The risk report for STF1 by date and security will show the return generated by each security that was held in STF1. In addition, the report will show the return generated by STF2 as if STF2 were a security in its own right. This includes return generated by any subportfolios of STF2, if they exist. Remember that the return contribution made by a sub-portfolio will almost certainly be different to its actual return.

In general, risk reports are generated automatically for all sub-portfolios, but you are free to ignore and delete reports that are not of interest.

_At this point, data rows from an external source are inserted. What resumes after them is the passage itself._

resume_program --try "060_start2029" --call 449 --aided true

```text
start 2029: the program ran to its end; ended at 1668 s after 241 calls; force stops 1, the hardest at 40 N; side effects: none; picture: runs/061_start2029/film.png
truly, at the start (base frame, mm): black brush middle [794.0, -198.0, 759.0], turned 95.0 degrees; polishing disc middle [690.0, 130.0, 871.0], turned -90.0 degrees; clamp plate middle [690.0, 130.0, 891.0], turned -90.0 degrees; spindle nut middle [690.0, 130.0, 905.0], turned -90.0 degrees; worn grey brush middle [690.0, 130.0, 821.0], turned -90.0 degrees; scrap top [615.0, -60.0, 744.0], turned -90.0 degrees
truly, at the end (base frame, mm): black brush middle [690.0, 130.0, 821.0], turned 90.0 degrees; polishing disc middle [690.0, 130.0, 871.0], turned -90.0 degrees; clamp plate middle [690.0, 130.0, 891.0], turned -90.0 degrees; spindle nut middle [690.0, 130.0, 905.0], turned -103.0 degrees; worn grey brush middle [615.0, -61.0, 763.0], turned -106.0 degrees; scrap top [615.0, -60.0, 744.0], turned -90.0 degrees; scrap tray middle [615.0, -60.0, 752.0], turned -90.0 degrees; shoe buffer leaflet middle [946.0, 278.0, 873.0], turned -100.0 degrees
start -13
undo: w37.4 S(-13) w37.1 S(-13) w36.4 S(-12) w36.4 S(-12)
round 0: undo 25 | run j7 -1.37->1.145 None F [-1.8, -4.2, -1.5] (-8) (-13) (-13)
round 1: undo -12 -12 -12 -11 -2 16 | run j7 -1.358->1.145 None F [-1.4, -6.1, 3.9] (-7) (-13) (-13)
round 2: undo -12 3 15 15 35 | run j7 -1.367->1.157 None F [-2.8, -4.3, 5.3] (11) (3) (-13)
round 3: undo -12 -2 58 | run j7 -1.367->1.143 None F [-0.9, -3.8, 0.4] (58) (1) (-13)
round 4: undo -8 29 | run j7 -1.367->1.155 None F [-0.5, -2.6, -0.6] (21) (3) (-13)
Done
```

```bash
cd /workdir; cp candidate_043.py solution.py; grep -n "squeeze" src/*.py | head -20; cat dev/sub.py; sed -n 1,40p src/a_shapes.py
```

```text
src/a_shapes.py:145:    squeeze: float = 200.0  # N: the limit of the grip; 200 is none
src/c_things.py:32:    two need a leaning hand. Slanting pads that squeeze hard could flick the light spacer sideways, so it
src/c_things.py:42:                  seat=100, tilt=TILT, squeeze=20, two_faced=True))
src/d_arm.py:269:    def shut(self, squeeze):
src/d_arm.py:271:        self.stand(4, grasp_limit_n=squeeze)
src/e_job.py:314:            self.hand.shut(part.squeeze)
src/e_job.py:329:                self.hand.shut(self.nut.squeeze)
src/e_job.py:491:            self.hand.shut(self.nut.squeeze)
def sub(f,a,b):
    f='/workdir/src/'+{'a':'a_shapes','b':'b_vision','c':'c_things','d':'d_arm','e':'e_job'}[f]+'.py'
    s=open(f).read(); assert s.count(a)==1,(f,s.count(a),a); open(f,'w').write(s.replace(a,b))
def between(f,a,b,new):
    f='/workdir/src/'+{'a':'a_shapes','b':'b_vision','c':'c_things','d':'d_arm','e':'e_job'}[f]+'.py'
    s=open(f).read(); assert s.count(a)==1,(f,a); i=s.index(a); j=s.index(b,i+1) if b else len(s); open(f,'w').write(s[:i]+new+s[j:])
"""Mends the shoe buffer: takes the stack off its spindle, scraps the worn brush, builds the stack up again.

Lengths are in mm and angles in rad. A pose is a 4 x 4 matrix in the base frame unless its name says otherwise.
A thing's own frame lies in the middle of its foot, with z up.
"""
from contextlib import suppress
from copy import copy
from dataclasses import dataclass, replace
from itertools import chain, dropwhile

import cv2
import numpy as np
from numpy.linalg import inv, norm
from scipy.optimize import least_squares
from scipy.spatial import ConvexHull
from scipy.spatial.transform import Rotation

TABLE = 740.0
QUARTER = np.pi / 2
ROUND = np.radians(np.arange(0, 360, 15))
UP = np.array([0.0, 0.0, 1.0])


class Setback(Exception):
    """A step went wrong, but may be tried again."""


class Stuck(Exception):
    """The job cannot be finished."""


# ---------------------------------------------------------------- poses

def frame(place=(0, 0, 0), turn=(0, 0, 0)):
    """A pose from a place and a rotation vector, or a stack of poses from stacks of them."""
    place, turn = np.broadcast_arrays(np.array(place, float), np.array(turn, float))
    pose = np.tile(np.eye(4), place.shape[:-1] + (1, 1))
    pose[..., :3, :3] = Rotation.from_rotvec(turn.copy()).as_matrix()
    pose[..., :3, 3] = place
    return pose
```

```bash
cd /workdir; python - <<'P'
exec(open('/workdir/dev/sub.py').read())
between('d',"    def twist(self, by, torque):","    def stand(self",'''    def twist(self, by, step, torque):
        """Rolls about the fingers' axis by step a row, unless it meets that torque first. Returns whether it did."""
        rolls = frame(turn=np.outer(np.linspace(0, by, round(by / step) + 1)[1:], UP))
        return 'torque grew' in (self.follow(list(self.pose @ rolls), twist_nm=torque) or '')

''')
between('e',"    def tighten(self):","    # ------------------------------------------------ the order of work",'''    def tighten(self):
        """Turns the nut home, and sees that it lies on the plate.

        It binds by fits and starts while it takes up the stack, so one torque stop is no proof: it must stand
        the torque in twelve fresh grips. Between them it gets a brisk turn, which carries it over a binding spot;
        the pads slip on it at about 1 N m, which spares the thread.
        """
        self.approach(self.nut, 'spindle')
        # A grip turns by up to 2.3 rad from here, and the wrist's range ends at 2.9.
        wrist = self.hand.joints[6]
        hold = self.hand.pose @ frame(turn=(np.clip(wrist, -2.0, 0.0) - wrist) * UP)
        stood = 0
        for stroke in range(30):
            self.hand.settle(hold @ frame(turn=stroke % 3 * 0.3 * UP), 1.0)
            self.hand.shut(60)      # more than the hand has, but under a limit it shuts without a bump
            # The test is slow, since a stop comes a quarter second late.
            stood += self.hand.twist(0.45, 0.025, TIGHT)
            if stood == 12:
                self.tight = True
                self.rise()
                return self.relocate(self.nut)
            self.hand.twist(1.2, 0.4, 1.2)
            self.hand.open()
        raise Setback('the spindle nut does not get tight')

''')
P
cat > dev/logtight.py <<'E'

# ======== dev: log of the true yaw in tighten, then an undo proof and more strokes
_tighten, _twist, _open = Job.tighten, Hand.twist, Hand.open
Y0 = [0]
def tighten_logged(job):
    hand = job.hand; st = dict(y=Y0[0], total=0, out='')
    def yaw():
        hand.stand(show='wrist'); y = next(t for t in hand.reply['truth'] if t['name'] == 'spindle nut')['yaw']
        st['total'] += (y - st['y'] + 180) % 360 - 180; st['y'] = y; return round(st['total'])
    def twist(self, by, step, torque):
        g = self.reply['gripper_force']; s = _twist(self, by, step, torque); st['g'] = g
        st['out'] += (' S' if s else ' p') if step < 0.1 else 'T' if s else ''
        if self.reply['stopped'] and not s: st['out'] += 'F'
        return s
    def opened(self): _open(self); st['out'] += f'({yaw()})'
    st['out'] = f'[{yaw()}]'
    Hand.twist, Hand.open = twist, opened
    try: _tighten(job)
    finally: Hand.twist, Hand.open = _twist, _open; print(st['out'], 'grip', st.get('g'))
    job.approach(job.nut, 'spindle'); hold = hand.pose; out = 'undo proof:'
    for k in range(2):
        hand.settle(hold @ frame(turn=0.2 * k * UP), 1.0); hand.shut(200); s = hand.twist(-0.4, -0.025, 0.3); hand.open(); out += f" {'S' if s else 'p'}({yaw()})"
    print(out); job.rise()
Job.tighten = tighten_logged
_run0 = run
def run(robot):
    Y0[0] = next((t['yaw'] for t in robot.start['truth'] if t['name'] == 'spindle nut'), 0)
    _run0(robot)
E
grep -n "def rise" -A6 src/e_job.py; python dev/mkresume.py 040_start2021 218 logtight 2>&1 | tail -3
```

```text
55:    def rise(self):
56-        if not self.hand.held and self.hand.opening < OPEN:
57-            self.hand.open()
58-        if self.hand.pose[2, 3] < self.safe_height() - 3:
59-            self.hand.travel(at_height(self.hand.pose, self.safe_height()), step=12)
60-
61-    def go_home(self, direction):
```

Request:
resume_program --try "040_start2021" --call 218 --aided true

Constraints on portfolio modeling

The following rules are enforced by the system:

31/01/2009 STF1 BOND1 1000
31/01/2009 STF2 1000
Disallowed: there are two root portfolios STF1, STF2
31/01/2009 STF1 STF2 1
31/01/2009 STF2 BOND2 1000
31/01/2009 STF3 BOND3 -
Disallowed: there are two root portfolios STF1, STF3. 
STF3 is an orphan portfolio as it is not connected to any other portfolio
31/01/2009 STF1 STF2 1
31/01/2009 STF2 STF3 1
31/01/2009 STF3 STF1 1
Disallowed: STF1 owns part of STF2, which owns part of STF3, which owns part of STF1

An attempt to run attribution on a portfolio with any of these issues will generate an error report, containing a clear description of where and why the problem occurred.

At present, there is no facility to link different portfolio files together at runtime, but we may introduce this option in future.